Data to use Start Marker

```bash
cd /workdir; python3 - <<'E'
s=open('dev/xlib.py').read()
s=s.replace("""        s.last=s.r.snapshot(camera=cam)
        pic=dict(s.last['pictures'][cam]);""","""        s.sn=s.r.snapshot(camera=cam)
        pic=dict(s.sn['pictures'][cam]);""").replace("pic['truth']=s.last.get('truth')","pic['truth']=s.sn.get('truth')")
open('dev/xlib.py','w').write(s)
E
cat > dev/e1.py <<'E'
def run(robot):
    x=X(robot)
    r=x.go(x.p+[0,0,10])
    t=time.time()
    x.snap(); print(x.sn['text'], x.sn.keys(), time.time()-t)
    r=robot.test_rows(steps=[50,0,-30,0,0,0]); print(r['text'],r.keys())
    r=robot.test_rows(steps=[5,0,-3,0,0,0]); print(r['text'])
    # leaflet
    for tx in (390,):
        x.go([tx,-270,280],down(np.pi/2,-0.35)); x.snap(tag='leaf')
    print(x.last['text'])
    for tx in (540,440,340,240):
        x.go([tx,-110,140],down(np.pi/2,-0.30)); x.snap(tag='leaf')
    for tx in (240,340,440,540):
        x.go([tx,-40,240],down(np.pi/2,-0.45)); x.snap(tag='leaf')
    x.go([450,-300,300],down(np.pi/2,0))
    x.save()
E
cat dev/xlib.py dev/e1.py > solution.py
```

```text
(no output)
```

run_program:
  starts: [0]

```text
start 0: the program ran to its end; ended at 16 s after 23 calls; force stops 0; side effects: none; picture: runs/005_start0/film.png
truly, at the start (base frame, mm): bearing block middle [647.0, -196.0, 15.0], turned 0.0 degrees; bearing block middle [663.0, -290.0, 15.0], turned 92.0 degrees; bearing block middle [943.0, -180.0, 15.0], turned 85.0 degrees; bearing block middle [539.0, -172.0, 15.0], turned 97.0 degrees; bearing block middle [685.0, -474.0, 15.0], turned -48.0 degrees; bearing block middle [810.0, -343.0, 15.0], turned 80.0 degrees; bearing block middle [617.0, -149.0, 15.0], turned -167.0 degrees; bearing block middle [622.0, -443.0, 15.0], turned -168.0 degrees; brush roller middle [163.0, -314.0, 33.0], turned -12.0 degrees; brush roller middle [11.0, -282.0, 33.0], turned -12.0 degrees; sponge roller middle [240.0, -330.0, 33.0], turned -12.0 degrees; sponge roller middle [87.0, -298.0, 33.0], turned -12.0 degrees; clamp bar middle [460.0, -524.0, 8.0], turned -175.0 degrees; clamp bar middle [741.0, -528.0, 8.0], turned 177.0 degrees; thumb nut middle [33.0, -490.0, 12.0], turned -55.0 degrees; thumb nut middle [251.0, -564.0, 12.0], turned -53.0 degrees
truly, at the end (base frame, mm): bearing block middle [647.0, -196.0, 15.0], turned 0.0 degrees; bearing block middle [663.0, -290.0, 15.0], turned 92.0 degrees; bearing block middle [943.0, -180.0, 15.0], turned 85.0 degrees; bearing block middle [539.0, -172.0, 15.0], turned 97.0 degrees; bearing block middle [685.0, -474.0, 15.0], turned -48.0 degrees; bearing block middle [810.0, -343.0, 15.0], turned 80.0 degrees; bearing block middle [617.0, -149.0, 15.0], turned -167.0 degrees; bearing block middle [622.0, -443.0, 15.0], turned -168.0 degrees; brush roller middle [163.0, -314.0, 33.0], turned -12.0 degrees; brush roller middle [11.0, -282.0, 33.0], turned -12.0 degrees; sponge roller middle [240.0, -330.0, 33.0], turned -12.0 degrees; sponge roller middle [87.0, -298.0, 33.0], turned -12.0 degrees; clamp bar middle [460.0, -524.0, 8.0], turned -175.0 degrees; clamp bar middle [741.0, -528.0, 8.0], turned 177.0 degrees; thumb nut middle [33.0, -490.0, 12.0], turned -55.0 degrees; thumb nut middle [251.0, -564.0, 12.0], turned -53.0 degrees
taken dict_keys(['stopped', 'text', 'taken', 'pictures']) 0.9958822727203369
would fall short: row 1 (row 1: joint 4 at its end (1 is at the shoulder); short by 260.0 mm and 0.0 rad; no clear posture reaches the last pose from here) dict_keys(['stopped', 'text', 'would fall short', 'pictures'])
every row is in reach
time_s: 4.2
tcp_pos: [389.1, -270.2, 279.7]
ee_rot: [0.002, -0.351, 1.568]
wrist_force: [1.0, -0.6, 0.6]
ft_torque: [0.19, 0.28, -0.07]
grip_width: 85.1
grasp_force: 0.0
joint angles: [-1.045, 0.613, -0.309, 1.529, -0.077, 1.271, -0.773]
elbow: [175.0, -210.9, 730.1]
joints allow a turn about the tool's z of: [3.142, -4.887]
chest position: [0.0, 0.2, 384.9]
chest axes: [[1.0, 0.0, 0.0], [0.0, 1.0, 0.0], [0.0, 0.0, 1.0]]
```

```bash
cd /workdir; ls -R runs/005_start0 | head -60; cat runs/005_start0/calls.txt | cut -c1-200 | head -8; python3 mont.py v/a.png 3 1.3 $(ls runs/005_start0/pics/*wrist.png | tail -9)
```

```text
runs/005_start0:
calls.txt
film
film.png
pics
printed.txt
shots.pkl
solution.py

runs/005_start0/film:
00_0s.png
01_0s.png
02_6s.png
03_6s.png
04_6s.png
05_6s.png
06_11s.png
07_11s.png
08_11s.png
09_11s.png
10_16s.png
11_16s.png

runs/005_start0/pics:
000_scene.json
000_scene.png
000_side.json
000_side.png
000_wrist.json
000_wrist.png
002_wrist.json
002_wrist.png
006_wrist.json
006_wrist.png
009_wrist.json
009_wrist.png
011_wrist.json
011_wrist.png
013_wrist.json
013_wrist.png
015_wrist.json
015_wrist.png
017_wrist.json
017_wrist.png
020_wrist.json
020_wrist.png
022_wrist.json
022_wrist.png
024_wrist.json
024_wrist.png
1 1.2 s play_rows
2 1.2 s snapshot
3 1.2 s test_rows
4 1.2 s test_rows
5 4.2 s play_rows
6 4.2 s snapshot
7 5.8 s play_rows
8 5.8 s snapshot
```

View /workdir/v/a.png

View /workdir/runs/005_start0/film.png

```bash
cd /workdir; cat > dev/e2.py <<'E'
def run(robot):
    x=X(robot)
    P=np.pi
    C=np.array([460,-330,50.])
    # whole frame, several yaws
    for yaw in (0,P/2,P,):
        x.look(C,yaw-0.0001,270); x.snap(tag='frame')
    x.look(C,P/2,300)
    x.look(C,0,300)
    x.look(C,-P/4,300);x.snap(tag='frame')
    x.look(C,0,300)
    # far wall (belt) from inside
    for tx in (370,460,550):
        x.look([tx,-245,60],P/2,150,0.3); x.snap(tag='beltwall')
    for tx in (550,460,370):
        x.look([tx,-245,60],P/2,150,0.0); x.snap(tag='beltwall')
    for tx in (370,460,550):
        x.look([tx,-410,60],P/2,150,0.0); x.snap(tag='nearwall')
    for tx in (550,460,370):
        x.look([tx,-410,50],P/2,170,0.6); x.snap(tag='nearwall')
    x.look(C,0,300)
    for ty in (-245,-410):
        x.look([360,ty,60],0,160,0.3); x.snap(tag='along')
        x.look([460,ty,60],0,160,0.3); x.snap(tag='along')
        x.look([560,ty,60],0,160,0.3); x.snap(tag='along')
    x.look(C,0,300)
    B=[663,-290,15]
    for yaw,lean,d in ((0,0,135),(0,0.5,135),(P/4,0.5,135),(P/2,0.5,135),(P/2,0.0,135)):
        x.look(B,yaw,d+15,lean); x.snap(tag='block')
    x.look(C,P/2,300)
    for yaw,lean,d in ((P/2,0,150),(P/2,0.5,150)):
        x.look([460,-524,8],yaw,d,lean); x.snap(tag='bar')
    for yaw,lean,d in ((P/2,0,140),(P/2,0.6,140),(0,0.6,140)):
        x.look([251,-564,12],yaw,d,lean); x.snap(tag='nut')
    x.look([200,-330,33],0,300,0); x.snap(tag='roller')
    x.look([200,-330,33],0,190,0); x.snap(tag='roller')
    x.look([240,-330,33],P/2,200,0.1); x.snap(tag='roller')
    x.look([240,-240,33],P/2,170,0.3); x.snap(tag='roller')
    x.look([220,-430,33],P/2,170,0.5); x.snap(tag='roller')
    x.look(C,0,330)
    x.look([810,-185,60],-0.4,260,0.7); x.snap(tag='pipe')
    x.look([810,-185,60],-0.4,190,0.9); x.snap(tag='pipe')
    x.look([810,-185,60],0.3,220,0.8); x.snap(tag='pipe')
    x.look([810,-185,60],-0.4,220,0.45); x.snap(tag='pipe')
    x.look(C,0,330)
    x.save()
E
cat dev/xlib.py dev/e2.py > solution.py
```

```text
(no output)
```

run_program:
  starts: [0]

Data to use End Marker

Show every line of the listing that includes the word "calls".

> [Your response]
start 0: the program ran to its end; ended at 16 s after 23 calls; force stops 0; side effects: none; picture: runs/005_start0/film.png
cd /workdir; ls -R runs/005_start0 | head -60; cat runs/005_start0/calls.txt | cut -c1-200 | head -8; python3 mont.py v/a.png 3 1.3 $(ls runs/005_start0/pics/*wrist.png | tail -9)
calls.txt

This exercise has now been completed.